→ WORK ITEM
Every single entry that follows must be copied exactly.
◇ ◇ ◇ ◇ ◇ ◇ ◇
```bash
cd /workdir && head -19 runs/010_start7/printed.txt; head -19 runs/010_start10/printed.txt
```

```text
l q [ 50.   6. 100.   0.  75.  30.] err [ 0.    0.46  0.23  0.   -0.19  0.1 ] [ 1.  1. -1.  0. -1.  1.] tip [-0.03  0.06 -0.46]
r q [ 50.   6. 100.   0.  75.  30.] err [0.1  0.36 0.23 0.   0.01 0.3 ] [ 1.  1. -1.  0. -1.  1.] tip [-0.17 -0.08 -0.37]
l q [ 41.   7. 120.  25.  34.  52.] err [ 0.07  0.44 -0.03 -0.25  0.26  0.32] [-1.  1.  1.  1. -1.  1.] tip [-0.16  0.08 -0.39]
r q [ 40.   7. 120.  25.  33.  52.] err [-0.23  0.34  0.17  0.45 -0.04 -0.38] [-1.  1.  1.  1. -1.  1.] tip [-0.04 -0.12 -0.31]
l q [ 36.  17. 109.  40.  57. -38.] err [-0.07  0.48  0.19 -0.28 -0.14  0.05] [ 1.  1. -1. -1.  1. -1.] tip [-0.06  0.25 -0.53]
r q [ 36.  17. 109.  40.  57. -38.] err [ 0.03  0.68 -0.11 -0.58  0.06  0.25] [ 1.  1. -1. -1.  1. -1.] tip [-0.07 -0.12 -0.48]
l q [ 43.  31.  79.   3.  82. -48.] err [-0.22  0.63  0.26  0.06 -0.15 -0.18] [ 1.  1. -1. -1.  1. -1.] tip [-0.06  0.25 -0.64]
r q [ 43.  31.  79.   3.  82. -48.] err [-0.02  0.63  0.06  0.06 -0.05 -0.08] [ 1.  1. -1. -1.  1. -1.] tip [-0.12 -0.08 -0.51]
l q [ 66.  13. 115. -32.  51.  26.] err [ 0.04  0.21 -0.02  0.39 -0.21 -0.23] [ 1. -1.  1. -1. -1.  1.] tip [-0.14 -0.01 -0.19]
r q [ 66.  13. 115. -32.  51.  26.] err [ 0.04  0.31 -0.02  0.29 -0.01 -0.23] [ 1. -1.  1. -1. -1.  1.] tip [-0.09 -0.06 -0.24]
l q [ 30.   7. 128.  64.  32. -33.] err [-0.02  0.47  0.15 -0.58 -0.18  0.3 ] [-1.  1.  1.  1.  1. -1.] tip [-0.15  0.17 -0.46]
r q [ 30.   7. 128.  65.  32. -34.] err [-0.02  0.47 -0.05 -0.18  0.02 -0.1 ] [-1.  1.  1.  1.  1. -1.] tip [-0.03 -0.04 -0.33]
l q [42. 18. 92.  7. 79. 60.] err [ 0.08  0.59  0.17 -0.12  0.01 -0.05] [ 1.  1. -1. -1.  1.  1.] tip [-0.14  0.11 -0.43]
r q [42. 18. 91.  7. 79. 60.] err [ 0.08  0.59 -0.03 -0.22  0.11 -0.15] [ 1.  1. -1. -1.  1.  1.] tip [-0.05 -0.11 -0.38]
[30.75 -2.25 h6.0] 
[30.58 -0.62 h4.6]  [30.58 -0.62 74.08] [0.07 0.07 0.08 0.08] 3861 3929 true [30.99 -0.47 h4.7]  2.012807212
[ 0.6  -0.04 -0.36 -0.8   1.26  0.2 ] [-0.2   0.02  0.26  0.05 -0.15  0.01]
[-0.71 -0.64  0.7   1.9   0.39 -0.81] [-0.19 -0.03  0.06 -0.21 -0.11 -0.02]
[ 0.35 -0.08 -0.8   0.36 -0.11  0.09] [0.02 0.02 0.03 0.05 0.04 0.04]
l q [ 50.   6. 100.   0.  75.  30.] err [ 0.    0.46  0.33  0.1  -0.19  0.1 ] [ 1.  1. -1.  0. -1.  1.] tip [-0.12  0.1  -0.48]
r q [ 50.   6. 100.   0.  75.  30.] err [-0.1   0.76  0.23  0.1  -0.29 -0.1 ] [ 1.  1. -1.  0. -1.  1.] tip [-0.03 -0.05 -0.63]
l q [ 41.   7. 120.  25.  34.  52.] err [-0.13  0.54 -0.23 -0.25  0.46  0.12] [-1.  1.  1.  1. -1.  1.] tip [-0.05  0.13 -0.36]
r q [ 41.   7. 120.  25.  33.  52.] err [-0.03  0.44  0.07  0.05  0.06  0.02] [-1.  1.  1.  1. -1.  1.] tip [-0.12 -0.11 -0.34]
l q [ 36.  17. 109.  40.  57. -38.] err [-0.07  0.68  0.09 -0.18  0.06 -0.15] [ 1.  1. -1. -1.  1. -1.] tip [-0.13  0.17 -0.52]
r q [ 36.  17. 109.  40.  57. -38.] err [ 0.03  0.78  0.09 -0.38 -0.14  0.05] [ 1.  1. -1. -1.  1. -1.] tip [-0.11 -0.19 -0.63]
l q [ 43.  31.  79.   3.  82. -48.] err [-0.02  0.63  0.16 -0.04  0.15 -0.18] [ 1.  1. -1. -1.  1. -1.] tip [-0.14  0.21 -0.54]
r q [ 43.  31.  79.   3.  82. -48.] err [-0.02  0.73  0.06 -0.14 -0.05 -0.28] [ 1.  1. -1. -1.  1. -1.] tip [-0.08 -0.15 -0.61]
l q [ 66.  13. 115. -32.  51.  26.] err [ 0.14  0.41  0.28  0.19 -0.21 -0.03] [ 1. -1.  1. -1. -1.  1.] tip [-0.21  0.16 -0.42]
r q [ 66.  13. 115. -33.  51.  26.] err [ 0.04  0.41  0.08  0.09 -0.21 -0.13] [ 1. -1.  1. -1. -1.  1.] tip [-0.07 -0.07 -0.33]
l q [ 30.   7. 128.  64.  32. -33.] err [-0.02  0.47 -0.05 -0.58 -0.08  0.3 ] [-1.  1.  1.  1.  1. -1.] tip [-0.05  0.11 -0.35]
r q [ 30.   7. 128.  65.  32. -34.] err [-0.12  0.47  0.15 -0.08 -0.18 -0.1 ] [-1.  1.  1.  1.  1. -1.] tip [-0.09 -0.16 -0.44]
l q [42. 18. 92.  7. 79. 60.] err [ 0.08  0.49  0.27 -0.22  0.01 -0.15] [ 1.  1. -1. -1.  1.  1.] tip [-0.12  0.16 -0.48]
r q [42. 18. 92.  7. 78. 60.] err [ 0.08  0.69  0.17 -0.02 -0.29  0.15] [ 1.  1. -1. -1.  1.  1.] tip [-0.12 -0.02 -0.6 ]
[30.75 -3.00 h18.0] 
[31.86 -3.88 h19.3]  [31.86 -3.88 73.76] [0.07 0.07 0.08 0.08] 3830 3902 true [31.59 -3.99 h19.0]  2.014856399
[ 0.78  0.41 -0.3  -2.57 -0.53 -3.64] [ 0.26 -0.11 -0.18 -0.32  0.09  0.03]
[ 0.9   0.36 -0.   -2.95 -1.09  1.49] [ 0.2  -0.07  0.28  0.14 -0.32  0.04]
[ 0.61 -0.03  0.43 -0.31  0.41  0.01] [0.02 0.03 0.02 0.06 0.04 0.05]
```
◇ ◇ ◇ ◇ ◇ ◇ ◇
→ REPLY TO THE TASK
```bash
cd /workdir && head -19 runs/010_start7/printed.txt; head -19 runs/010_start10/printed.txt
```

```text
l q [ 50.   6. 100.   0.  75.  30.] err [ 0.    0.46  0.23  0.   -0.19  0.1 ] [ 1.  1. -1.  0. -1.  1.] tip [-0.03  0.06 -0.46]
r q [ 50.   6. 100.   0.  75.  30.] err [0.1  0.36 0.23 0.   0.01 0.3 ] [ 1.  1. -1.  0. -1.  1.] tip [-0.17 -0.08 -0.37]
l q [ 41.   7. 120.  25.  34.  52.] err [ 0.07  0.44 -0.03 -0.25  0.26  0.32] [-1.  1.  1.  1. -1.  1.] tip [-0.16  0.08 -0.39]
r q [ 40.   7. 120.  25.  33.  52.] err [-0.23  0.34  0.17  0.45 -0.04 -0.38] [-1.  1.  1.  1. -1.  1.] tip [-0.04 -0.12 -0.31]
l q [ 36.  17. 109.  40.  57. -38.] err [-0.07  0.48  0.19 -0.28 -0.14  0.05] [ 1.  1. -1. -1.  1. -1.] tip [-0.06  0.25 -0.53]
r q [ 36.  17. 109.  40.  57. -38.] err [ 0.03  0.68 -0.11 -0.58  0.06  0.25] [ 1.  1. -1. -1.  1. -1.] tip [-0.07 -0.12 -0.48]
l q [ 43.  31.  79.   3.  82. -48.] err [-0.22  0.63  0.26  0.06 -0.15 -0.18] [ 1.  1. -1. -1.  1. -1.] tip [-0.06  0.25 -0.64]
r q [ 43.  31.  79.   3.  82. -48.] err [-0.02  0.63  0.06  0.06 -0.05 -0.08] [ 1.  1. -1. -1.  1. -1.] tip [-0.12 -0.08 -0.51]
l q [ 66.  13. 115. -32.  51.  26.] err [ 0.04  0.21 -0.02  0.39 -0.21 -0.23] [ 1. -1.  1. -1. -1.  1.] tip [-0.14 -0.01 -0.19]
r q [ 66.  13. 115. -32.  51.  26.] err [ 0.04  0.31 -0.02  0.29 -0.01 -0.23] [ 1. -1.  1. -1. -1.  1.] tip [-0.09 -0.06 -0.24]
l q [ 30.   7. 128.  64.  32. -33.] err [-0.02  0.47  0.15 -0.58 -0.18  0.3 ] [-1.  1.  1.  1.  1. -1.] tip [-0.15  0.17 -0.46]
r q [ 30.   7. 128.  65.  32. -34.] err [-0.02  0.47 -0.05 -0.18  0.02 -0.1 ] [-1.  1.  1.  1.  1. -1.] tip [-0.03 -0.04 -0.33]
l q [42. 18. 92.  7. 79. 60.] err [ 0.08  0.59  0.17 -0.12  0.01 -0.05] [ 1.  1. -1. -1.  1.  1.] tip [-0.14  0.11 -0.43]
r q [42. 18. 91.  7. 79. 60.] err [ 0.08  0.59 -0.03 -0.22  0.11 -0.15] [ 1.  1. -1. -1.  1.  1.] tip [-0.05 -0.11 -0.38]
[30.75 -2.25 h6.0] 
[30.58 -0.62 h4.6]  [30.58 -0.62 74.08] [0.07 0.07 0.08 0.08] 3861 3929 true [30.99 -0.47 h4.7]  2.012807212
[ 0.6  -0.04 -0.36 -0.8   1.26  0.2 ] [-0.2   0.02  0.26  0.05 -0.15  0.01]
[-0.71 -0.64  0.7   1.9   0.39 -0.81] [-0.19 -0.03  0.06 -0.21 -0.11 -0.02]
[ 0.35 -0.08 -0.8   0.36 -0.11  0.09] [0.02 0.02 0.03 0.05 0.04 0.04]
l q [ 50.   6. 100.   0.  75.  30.] err [ 0.    0.46  0.33  0.1  -0.19  0.1 ] [ 1.  1. -1.  0. -1.  1.] tip [-0.12  0.1  -0.48]
r q [ 50.   6. 100.   0.  75.  30.] err [-0.1   0.76  0.23  0.1  -0.29 -0.1 ] [ 1.  1. -1.  0. -1.  1.] tip [-0.03 -0.05 -0.63]
l q [ 41.   7. 120.  25.  34.  52.] err [-0.13  0.54 -0.23 -0.25  0.46  0.12] [-1.  1.  1.  1. -1.  1.] tip [-0.05  0.13 -0.36]
r q [ 41.   7. 120.  25.  33.  52.] err [-0.03  0.44  0.07  0.05  0.06  0.02] [-1.  1.  1.  1. -1.  1.] tip [-0.12 -0.11 -0.34]
l q [ 36.  17. 109.  40.  57. -38.] err [-0.07  0.68  0.09 -0.18  0.06 -0.15] [ 1.  1. -1. -1.  1. -1.] tip [-0.13  0.17 -0.52]
r q [ 36.  17. 109.  40.  57. -38.] err [ 0.03  0.78  0.09 -0.38 -0.14  0.05] [ 1.  1. -1. -1.  1. -1.] tip [-0.11 -0.19 -0.63]
l q [ 43.  31.  79.   3.  82. -48.] err [-0.02  0.63  0.16 -0.04  0.15 -0.18] [ 1.  1. -1. -1.  1. -1.] tip [-0.14  0.21 -0.54]
r q [ 43.  31.  79.   3.  82. -48.] err [-0.02  0.73  0.06 -0.14 -0.05 -0.28] [ 1.  1. -1. -1.  1. -1.] tip [-0.08 -0.15 -0.61]
l q [ 66.  13. 115. -32.  51.  26.] err [ 0.14  0.41  0.28  0.19 -0.21 -0.03] [ 1. -1.  1. -1. -1.  1.] tip [-0.21  0.16 -0.42]
r q [ 66.  13. 115. -33.  51.  26.] err [ 0.04  0.41  0.08  0.09 -0.21 -0.13] [ 1. -1.  1. -1. -1.  1.] tip [-0.07 -0.07 -0.33]
l q [ 30.   7. 128.  64.  32. -33.] err [-0.02  0.47 -0.05 -0.58 -0.08  0.3 ] [-1.  1.  1.  1.  1. -1.] tip [-0.05  0.11 -0.35]
r q [ 30.   7. 128.  65.  32. -34.] err [-0.12  0.47  0.15 -0.08 -0.18 -0.1 ] [-1.  1.  1.  1.  1. -1.] tip [-0.09 -0.16 -0.44]
l q [42. 18. 92.  7. 79. 60.] err [ 0.08  0.49  0.27 -0.22  0.01 -0.15] [ 1.  1. -1. -1.  1.  1.] tip [-0.12  0.16 -0.48]
r q [42. 18. 92.  7. 78. 60.] err [ 0.08  0.69  0.17 -0.02 -0.29  0.15] [ 1.  1. -1. -1.  1.  1.] tip [-0.12 -0.02 -0.6 ]
[30.75 -3.00 h18.0] 
[31.86 -3.88 h19.3]  [31.86 -3.88 73.76] [0.07 0.07 0.08 0.08] 3830 3902 true [31.59 -3.99 h19.0]  2.014856399
[ 0.78  0.41 -0.3  -2.57 -0.53 -3.64] [ 0.26 -0.11 -0.18 -0.32  0.09  0.03]
[ 0.9   0.36 -0.   -2.95 -1.09  1.49] [ 0.2  -0.07  0.28  0.14 -0.32  0.04]
[ 0.61 -0.03  0.43 -0.31  0.41  0.01] [0.02 0.03 0.02 0.06 0.04 0.05]
```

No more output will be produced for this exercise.